LITR 4232 American Renaissance

LITR 4232 2008 final exam

Essay Answers to Question 6: how this course influenced or reflected your experience

as a student and / or teacher


Josh Hughey

Unifying Terms

            As a literature student the courses one takes should be influential to his understanding of whatever styles studied.  This is essentially the desired effect of any educational endeavor.  Literature, however, is an entirely different game.  This has to do with the fact that much of the interpretation of many works and passages within works are fiercely debated.  Mathematicians do not constantly debate the answer to two plus two.  Everything within mathematics is based on standardized rules.  Literature is an ever-changing living thing.  This in turn makes teaching a literature class all that much harder for it is up to the instructor to determine the proper balance between standardized terms and discussion of the many possibilities that any particular genre has to offer. 

            The period of the American Renaissance is a particularly effective era to showcase diversity.  With modern literature readers and scholars are used to constantly engaging new styles and possibilities.  Both the European and American Renaissance saw the emergence of many new styles and attitudes toward literature.  The difference between the present and then is that at that time new styles and attitudes were not a regular occurrence.  For people who were used to reading either the bible or perhaps an early adventure novel, some of these new styles would come as quite a shock.  Whether reading the sexual free-verse lines of Walt Whitman’s poetry or the depressing, and many times morbid, poetry of Edgar Allan Poe and Emily Dickinson.  Then there are other authors who take a more traditional approach to, say, romanticism while still applying new American ideas such as the forest as gothic scenery rather than a castle. 

            The reason this course is so beneficial to a student of literature is its influence on discussion and firm inclusion of history.  As mentioned earlier, modern readers think nothing of constantly changing styles or works in which death and sex are very noticeable.  This course’s inclusion of history gives students a valuable understanding of the time period in which the texts were written and as a result helps them understand the progression of American literature as a whole through the era of the American Renaissance.  Stories like “Rip van Winkle” and “The Legend of Sleepy Hollow” make more sense to students if they know of the strong Dutch background of the area in which they take place.  Certain readers might only understand castles as the setting of gothic works, but this course discusses the significance of there being no castles in America but authors still seeking out someplace dark and mysterious, thus including the forest.  These things may seem obvious to some but to others they are entirely new concepts and stories to help them better understand the literature of the period.  Also, for those that do understand, the course remains beneficial for eventually there is something covered that they do not already know and being able to associate it with previous material, even if it was old to them, aids in memory.  A better understanding through discussion, definition and close reading as well as examination of the history that pertains to the works (objectives 1 & 2) is what this all boils down to. 

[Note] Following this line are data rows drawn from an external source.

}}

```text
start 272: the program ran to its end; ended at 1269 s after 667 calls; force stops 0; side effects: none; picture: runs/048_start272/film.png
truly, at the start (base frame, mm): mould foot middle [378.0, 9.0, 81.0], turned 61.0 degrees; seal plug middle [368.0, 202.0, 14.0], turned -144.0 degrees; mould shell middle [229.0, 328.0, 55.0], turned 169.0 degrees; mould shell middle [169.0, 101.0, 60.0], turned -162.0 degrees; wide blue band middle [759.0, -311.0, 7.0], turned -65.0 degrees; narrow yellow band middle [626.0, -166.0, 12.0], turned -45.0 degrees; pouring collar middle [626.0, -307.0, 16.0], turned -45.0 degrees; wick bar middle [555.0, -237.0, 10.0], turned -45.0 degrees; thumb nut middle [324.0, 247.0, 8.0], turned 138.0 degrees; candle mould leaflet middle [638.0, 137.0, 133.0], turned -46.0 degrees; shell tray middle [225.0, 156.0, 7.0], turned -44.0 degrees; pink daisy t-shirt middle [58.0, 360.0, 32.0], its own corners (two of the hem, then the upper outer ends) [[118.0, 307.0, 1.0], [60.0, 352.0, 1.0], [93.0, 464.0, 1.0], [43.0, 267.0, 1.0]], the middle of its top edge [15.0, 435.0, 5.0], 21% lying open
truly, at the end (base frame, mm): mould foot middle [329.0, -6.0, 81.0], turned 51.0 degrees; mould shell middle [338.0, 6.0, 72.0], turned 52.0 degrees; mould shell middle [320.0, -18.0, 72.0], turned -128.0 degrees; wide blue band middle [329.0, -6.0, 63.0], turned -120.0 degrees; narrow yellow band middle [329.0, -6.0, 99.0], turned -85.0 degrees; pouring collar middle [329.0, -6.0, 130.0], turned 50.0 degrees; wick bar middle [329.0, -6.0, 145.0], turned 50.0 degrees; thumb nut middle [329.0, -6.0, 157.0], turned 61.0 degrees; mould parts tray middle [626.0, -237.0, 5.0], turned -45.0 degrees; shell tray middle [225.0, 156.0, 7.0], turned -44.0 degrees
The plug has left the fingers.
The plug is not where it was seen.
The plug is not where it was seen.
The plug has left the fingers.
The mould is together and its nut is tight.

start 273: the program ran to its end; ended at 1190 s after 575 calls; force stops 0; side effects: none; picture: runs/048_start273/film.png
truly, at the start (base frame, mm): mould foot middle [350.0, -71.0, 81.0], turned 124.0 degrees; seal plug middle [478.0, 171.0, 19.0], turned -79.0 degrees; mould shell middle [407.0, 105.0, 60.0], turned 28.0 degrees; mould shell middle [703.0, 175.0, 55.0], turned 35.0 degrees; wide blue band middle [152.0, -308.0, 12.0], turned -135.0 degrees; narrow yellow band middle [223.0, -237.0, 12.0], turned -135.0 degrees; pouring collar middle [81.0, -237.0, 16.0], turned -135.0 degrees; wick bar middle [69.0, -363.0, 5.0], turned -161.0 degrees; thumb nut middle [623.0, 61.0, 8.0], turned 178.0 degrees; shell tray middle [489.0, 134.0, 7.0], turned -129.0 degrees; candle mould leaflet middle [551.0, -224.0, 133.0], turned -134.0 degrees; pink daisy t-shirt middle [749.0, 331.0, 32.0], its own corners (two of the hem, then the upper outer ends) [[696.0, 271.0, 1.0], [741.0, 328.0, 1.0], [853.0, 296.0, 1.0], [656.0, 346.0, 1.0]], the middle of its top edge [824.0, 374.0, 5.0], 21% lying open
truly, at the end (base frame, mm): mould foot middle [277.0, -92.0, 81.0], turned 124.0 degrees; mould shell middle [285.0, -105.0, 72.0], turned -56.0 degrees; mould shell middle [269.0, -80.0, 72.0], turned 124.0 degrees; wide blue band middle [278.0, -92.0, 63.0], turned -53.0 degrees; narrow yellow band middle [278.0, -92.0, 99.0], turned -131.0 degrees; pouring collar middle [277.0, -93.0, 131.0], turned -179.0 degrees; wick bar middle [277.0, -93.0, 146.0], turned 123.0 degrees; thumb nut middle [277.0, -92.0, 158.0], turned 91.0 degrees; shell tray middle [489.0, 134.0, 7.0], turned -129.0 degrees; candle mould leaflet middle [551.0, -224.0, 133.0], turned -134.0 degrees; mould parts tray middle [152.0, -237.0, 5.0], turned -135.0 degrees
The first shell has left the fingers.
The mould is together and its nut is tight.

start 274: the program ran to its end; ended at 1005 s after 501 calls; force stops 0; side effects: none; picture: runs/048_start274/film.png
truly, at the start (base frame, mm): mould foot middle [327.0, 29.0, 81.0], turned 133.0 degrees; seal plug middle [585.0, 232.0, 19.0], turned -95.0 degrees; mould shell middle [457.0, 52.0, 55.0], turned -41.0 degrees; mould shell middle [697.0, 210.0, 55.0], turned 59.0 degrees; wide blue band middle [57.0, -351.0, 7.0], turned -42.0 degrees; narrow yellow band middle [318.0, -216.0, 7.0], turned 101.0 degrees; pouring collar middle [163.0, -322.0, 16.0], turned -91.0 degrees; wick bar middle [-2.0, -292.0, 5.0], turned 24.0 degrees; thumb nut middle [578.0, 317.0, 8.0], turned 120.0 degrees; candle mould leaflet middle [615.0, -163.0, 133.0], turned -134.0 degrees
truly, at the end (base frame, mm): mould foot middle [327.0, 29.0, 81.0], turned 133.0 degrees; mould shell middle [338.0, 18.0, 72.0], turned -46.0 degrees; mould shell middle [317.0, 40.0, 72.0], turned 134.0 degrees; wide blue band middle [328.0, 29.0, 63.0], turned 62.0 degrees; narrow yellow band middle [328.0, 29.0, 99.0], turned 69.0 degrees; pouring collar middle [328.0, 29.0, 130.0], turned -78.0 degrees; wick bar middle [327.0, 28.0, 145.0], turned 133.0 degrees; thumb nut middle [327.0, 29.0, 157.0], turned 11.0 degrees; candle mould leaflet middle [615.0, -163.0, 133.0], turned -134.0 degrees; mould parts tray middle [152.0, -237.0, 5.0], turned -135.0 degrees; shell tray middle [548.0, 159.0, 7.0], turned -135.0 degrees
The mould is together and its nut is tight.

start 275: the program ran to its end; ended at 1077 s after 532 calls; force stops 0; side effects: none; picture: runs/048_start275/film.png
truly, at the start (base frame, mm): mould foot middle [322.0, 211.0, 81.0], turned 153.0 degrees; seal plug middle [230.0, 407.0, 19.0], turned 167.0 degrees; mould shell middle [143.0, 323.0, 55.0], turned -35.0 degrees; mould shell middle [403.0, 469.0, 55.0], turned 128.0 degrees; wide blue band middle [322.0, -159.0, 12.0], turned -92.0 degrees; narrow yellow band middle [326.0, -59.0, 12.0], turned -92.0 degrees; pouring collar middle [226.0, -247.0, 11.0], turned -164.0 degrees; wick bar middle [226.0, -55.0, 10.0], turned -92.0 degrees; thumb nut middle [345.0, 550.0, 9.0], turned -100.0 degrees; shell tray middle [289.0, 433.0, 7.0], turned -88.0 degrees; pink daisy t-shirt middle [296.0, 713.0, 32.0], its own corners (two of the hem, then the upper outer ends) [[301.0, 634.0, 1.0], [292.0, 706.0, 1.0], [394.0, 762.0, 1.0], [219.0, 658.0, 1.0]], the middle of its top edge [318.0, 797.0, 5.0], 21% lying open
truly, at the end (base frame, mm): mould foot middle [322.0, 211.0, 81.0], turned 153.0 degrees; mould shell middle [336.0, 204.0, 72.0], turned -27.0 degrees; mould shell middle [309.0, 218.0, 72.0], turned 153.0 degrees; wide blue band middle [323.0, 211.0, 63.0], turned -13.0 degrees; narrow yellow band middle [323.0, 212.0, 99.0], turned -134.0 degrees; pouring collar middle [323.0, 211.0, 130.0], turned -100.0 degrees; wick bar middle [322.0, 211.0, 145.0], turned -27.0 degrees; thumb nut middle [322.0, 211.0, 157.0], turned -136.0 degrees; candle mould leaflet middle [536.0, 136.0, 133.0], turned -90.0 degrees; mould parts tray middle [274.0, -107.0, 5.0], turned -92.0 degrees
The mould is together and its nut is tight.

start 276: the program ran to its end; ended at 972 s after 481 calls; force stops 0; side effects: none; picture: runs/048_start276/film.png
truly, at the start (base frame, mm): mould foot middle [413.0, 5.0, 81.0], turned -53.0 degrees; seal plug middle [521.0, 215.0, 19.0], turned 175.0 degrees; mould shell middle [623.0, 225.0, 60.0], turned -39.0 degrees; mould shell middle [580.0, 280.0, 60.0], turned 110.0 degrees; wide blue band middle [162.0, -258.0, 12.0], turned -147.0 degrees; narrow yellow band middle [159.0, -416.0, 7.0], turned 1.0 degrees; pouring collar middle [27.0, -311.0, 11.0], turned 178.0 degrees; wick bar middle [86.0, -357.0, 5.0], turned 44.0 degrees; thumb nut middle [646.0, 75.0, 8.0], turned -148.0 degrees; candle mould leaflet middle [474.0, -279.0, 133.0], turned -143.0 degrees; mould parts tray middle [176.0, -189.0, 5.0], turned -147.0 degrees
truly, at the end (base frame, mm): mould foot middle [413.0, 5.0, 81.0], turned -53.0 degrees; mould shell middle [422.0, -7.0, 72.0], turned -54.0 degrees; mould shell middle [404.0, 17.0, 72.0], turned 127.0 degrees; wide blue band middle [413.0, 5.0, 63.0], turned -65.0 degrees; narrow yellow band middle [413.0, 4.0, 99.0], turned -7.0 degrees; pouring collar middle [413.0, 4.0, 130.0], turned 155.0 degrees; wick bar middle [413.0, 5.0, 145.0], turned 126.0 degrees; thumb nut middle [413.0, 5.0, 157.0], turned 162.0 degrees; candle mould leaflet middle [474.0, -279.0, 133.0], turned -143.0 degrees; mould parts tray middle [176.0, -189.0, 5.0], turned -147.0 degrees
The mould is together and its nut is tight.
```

            Objective 3 goes hand in hand with objective one.  Upon examining the history behind many of the texts the course brings to light for students many of the problems facing America during the Renaissance.  This not only gives the students a better understanding of the meaning of the texts it also enlightens them as to why the authors may have chosen to write their provocative (Whitman) and sometimes morbid (Poe, Hawthorne, Dickinson) works of fiction as well as the importance of the writing style in other forms such as the speeches of Abraham Lincoln.  Overall this course very well covers the wide range of authors and styles present during the American Renaissance as well as certain themes, such as Romanticism, the gothic and the sublime that often unite these otherwise different approaches.  The combination of the aspects and discussion-heavy classes are very beneficial to the learning experience of any student, myself included.